O comportamento de uma seita religiosa nunca é o mesmo quando diante e afastado das câmaras televisivas. Com objectivas ou microfones por perto, um pastor é obrigado a provar, por todas as vias possíveis e aproveitando cada segundo, que no seu templo reside realmente a salvação e o fim de todos os vícios. Off the record, presume-se que as coisas decorram de forma mais rotineira para os presentes. Não é de agora a tendência dos Indian Jewelry para se exporem como comuna freak de hierarquia mutável (os integrantes em digressão variam de concerto para concerto, “formação de estúdio” parece ser uma utopia irrepetível) - engrossar a teia de referências míticas e engendrar manifestações artísticas sugestivamente bizarras eram hábitos que acompanhavam a turma de Houston desde a sua formação enquanto Swarm of Angels (tronco a partir do qual brotaram todas as outras ramificações). Já em nome da Ourivesaria Indiana, os mesmos estranhos hábitos marcavam o óptimo Invasive Exotics em 2006. A complicação do trajecto fez-se também de entrevistas lacónicas, discos de projectos paralelos limitados a 10 cópias acessíveis apenas aos mais privilegiados, vídeos promocionais pouco esclarecedores.
Não se percebe ao certo se os Indian Jewelry procuram parodiar os traços caricaturais próprios da conduta freak ou se, pelo contrário, tropeçaram em todos os clichés possíveis dessa sina. O mistério formal vai prevalecendo, mas, desta vez, todas as dúvidas acerca da pertinência musical dos Indian Jewelry dissipam-se de modo aparentemente irreversível: isto porque Free Gold! é muito mais do que cobre pintado de dourado – é, sim, o confiante esbanjar de uma oceânica seiva shoegaze que, cedendo margem a um e outro capricho, vai cobrindo de imaculado ruído branco as vozes dispersas num eco perfeitamente esotérico, sem que essa trégua assinada no céu impeça as guitarras aladas de alinharem esforços em impressionantes confrontos com sintetizadores saturados mais afeiçoados aos imprevisíveis métodos de guerrilha.

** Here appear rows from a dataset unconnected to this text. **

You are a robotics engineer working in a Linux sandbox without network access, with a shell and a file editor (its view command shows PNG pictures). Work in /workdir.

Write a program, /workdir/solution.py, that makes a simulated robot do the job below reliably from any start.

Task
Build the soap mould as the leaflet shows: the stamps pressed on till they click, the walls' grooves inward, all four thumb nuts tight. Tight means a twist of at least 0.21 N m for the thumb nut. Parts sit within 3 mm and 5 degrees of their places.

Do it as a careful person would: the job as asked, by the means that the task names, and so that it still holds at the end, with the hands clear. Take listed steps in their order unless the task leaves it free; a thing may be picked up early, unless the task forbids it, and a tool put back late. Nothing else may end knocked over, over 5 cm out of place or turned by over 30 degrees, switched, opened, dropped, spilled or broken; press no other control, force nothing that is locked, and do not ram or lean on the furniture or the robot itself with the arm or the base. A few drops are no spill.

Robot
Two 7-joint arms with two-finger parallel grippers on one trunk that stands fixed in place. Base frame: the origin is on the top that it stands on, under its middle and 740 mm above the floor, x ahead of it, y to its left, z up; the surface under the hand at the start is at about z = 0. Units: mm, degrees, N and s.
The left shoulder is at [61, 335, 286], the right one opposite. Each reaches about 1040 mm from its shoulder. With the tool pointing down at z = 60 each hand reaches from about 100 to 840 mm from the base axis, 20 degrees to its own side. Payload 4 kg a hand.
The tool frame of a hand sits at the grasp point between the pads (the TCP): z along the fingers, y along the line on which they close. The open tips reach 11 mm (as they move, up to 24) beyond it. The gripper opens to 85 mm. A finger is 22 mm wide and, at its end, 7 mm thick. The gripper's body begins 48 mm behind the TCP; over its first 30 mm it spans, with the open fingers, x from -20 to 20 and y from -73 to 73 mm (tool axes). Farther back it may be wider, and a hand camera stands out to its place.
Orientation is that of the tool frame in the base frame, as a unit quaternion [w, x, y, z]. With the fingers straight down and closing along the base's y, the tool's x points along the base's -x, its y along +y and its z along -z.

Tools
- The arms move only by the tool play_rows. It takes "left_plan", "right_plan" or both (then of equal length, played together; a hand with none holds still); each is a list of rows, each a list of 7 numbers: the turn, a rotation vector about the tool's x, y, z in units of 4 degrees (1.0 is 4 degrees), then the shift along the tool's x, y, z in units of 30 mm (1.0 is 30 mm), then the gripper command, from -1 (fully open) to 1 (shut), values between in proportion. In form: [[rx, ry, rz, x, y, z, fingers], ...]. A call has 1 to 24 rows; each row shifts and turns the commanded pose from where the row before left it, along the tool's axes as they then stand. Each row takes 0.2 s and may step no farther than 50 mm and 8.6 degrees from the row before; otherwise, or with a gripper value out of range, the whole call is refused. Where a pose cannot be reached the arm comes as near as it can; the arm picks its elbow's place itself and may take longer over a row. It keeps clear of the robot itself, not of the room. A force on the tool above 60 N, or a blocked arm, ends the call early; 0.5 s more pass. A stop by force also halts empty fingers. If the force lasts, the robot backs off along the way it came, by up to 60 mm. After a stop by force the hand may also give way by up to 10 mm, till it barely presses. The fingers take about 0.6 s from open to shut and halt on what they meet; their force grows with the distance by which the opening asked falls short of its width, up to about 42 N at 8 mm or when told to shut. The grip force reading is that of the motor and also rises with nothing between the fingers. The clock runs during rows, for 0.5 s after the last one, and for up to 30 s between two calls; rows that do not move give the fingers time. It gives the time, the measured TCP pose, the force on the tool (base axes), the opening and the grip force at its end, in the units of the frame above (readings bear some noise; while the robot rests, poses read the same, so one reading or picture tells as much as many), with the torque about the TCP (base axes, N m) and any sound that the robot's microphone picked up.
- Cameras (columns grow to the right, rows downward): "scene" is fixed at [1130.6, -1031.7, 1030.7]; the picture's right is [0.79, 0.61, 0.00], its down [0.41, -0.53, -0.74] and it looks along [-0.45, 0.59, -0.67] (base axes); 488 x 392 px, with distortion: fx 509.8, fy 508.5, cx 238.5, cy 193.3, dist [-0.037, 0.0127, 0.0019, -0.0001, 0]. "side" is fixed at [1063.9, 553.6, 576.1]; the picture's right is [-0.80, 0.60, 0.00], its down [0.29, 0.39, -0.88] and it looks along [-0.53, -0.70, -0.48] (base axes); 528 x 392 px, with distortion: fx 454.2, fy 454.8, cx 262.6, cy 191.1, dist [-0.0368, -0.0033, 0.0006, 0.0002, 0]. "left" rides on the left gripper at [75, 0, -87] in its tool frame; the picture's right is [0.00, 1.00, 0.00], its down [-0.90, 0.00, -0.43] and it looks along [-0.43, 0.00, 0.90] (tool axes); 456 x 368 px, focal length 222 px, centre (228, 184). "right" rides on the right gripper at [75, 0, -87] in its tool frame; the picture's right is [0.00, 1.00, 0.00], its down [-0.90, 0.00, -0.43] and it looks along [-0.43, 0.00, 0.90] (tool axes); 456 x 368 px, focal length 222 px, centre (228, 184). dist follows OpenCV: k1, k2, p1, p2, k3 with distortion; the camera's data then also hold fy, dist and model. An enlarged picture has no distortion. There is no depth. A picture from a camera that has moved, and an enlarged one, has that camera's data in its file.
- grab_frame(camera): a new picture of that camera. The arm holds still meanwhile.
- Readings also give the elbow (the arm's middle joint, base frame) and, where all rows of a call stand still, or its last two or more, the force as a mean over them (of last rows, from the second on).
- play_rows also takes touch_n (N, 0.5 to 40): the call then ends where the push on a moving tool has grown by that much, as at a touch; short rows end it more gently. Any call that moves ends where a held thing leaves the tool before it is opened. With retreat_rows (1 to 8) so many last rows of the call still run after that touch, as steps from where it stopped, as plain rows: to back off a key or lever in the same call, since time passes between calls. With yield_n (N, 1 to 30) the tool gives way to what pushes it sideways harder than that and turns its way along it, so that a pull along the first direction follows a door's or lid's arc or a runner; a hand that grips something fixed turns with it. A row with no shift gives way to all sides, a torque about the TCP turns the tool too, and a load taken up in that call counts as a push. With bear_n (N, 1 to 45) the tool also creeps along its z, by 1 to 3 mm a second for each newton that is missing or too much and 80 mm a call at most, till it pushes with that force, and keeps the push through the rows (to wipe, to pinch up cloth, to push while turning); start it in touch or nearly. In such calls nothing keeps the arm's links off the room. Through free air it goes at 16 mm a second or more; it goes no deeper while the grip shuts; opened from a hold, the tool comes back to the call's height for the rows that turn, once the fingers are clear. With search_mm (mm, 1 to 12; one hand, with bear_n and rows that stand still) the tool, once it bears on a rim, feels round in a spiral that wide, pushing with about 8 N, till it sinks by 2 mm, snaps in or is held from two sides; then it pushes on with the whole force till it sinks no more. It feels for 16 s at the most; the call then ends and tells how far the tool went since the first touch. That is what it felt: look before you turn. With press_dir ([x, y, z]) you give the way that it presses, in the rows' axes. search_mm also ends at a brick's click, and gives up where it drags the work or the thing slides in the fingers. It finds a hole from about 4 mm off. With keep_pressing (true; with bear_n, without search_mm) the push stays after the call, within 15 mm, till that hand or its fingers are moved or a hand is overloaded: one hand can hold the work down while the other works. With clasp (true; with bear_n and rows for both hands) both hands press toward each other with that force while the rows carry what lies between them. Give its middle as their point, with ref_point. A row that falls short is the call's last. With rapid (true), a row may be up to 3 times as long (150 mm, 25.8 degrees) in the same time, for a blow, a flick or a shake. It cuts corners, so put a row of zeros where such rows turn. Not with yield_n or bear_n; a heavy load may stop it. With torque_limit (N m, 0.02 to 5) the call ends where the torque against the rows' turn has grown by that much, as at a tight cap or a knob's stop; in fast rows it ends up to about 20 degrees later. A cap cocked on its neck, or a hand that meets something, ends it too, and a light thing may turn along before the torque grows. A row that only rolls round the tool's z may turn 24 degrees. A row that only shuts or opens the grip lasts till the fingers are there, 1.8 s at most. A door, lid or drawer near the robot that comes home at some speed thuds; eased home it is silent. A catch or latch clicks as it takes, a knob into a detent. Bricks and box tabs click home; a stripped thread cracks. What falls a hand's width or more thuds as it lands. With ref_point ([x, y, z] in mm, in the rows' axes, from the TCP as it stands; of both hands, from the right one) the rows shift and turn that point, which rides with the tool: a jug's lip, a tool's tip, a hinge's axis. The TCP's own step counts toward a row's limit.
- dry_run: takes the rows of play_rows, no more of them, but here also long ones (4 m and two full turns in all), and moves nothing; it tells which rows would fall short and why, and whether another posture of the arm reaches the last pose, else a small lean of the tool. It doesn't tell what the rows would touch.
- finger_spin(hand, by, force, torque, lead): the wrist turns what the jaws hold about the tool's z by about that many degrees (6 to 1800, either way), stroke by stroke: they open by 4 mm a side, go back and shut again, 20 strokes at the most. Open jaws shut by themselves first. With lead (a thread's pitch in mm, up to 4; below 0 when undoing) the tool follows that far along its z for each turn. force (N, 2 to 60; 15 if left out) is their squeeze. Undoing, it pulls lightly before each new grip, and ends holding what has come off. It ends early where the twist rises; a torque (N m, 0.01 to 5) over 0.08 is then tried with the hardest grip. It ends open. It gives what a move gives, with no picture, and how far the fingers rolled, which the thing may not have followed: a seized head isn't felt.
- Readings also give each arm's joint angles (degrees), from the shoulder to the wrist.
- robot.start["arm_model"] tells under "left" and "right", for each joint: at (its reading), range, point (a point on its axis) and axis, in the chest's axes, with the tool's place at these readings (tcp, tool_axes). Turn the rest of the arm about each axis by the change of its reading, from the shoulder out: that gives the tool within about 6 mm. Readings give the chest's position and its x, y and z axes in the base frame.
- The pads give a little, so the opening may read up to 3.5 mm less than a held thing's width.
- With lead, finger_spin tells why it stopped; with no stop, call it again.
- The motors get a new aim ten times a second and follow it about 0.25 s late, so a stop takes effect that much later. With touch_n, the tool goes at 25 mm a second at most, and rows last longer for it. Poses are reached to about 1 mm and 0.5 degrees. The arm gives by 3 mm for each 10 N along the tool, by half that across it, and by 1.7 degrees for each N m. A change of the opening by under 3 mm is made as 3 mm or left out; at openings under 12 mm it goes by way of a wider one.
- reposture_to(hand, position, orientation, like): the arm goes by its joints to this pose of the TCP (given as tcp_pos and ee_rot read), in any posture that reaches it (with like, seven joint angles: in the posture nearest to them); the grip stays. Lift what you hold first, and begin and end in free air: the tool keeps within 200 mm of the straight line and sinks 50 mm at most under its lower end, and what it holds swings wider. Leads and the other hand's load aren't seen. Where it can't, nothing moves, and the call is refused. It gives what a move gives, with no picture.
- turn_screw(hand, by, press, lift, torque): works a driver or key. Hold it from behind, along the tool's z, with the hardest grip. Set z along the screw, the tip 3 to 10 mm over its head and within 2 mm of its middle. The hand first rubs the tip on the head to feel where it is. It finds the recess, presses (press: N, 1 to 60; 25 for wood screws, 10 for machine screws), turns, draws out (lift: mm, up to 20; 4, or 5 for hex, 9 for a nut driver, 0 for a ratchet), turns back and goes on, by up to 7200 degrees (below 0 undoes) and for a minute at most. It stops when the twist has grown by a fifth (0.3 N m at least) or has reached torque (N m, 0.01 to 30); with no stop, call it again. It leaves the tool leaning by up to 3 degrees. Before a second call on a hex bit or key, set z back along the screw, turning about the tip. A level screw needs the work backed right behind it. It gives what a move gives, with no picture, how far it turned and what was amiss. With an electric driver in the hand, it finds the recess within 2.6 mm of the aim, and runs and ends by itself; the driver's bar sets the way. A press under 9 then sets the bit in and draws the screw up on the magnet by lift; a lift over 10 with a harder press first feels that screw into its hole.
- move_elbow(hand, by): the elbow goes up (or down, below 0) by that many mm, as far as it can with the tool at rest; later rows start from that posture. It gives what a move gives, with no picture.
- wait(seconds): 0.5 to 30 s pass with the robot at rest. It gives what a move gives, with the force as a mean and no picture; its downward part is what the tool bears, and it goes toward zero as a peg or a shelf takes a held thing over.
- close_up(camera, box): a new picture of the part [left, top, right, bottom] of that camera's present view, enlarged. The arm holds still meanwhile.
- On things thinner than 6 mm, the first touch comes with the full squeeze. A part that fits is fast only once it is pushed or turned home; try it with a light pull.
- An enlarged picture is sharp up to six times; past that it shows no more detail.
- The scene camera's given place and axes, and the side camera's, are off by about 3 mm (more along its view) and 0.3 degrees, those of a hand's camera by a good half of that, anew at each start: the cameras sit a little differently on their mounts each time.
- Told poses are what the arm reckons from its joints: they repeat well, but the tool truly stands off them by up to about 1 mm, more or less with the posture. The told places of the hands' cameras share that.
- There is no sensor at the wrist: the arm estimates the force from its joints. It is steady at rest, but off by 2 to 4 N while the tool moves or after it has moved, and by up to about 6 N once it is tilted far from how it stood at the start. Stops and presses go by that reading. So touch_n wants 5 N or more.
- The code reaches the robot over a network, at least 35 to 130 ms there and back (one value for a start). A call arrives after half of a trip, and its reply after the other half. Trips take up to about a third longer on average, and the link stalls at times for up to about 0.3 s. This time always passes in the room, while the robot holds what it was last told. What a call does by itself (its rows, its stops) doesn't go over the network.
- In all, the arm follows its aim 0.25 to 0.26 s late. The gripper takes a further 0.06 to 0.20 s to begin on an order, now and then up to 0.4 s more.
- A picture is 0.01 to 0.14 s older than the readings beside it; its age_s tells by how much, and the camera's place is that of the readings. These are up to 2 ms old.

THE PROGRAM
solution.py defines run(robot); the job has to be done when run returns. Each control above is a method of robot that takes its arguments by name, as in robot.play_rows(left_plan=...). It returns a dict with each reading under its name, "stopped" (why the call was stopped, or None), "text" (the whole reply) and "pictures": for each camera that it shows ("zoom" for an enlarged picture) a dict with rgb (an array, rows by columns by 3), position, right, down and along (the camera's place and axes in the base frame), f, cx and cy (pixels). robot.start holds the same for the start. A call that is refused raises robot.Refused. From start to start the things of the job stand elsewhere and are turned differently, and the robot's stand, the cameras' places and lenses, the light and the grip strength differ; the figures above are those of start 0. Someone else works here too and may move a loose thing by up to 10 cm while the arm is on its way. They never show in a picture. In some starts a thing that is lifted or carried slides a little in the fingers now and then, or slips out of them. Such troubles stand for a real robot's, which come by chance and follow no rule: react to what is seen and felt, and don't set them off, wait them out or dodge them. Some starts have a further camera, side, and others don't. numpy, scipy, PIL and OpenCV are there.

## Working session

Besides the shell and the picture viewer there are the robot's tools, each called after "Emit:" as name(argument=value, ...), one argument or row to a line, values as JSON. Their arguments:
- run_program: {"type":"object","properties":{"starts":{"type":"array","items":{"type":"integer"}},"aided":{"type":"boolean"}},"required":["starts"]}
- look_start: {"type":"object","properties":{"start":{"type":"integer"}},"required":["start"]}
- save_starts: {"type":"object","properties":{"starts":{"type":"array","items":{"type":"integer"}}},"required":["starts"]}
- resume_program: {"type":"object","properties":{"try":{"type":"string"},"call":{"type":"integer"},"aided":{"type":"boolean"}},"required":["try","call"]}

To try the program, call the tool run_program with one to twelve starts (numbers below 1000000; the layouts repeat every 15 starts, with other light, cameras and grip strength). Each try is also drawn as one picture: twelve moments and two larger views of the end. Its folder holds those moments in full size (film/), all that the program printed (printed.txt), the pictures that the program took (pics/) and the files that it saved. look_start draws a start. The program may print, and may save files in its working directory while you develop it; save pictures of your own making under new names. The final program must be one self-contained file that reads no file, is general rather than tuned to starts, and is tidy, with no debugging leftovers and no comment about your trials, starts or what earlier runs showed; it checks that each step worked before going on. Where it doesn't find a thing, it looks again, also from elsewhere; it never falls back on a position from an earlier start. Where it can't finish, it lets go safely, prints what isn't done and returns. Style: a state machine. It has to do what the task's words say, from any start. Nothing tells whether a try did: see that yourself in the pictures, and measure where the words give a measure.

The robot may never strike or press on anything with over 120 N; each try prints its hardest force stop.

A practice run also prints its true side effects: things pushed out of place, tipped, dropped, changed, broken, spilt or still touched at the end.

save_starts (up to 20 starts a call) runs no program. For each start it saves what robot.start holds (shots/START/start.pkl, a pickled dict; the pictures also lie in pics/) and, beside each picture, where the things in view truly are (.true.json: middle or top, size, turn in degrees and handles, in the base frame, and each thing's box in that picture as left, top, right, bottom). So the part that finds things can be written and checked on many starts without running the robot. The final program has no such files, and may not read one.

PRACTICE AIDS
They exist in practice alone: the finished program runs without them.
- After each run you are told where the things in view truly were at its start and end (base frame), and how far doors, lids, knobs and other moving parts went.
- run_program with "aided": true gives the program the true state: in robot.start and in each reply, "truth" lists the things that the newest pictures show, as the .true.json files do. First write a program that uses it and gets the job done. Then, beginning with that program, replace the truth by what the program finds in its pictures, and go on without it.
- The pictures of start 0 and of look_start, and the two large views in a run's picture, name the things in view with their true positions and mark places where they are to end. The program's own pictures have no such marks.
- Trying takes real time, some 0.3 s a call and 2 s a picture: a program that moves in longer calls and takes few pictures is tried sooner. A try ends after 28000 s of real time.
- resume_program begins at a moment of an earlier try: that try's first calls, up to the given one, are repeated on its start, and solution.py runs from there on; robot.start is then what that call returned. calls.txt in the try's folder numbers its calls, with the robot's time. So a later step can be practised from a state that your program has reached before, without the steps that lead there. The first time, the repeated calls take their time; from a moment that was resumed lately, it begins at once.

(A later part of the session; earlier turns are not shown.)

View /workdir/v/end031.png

Todo esse aspecto de guerra santa, associado à prática de shoegaze, faria adivinhar os Indian Jewelry como prováveis acólitos de uns My Bloody Valentine ou Jesus & Mary Chain esteticamente beatificados. Talvez esse seja apenas um ângulo de aproximação possível a Free Gold!, que, além disso, progride muito à imagem de disco em romaria sofrida pelo deserto: os elevados padrões de guitarra preservados em permanente circularidade são também aqueles que se sujeitam ao açoite violento de toda a parafernália analógica (ou, de outra forma, o deserto seria apenas uma auto-estrada com Via Verde para o tédio). Quase como uns Bardo Pond mais masoquistas, os Indian Jewelry de Free Gold! são praticantes de um shoegaze que pavoneia a sua juba de leão e que depois oferece a sua pata traseira ao veneno anómalo do escorpião que tem nos sintetizadores mais falíveis o seu espigão.
A mão que distribui Free Gold! encontra-se também calejada pelo seu historial burloso e desenvencilhado – a cada suspeita de bluff, que pressinta estagnação de ideias, os Indian Jewelry respondem com um all in que arrasta consigo fichas que ninguém esperaria encontrar em jogo. Entre as quais destaca-se uma “Hello Africa” que, aos seus sintetizadores espalmados pelo efeito cilíndrico do mandril, recupera todas as sensações de gozo possíveis de serem obtidas a uma música genérica para cena de duelo num filme de John Carpenter que tenha Kurt Russell como homem de acção (Fuga de Los Angeles., Jack Burton nas Garras do Mandarim, etc.).
Confirma-se uma vez mais que os Indian Jewelry produzem música out com noção assente do seu balanço out, o que logo, à partida, pode diminuir os índices de genuinidade que se medem ao sangue por aqui bombeado. Free Gold! é, contudo, objecto refinado, envolvente, divertido e intrigante ao ponto de triplicar a esperança de que seja diminuto o intervalo entre este e o próximo disco de Indian Jewelry. Perdoem-me os Kings of Convenience, mas Loud is the New Quiet e Free Gold será, ao lado de Street Horrrsing dos Fuck Buttons, um dos discos de 2008 mais propícios a visões e êxtases diversos quando escutado em alto volume nas colunas de um quarto inclinado nesse sentido.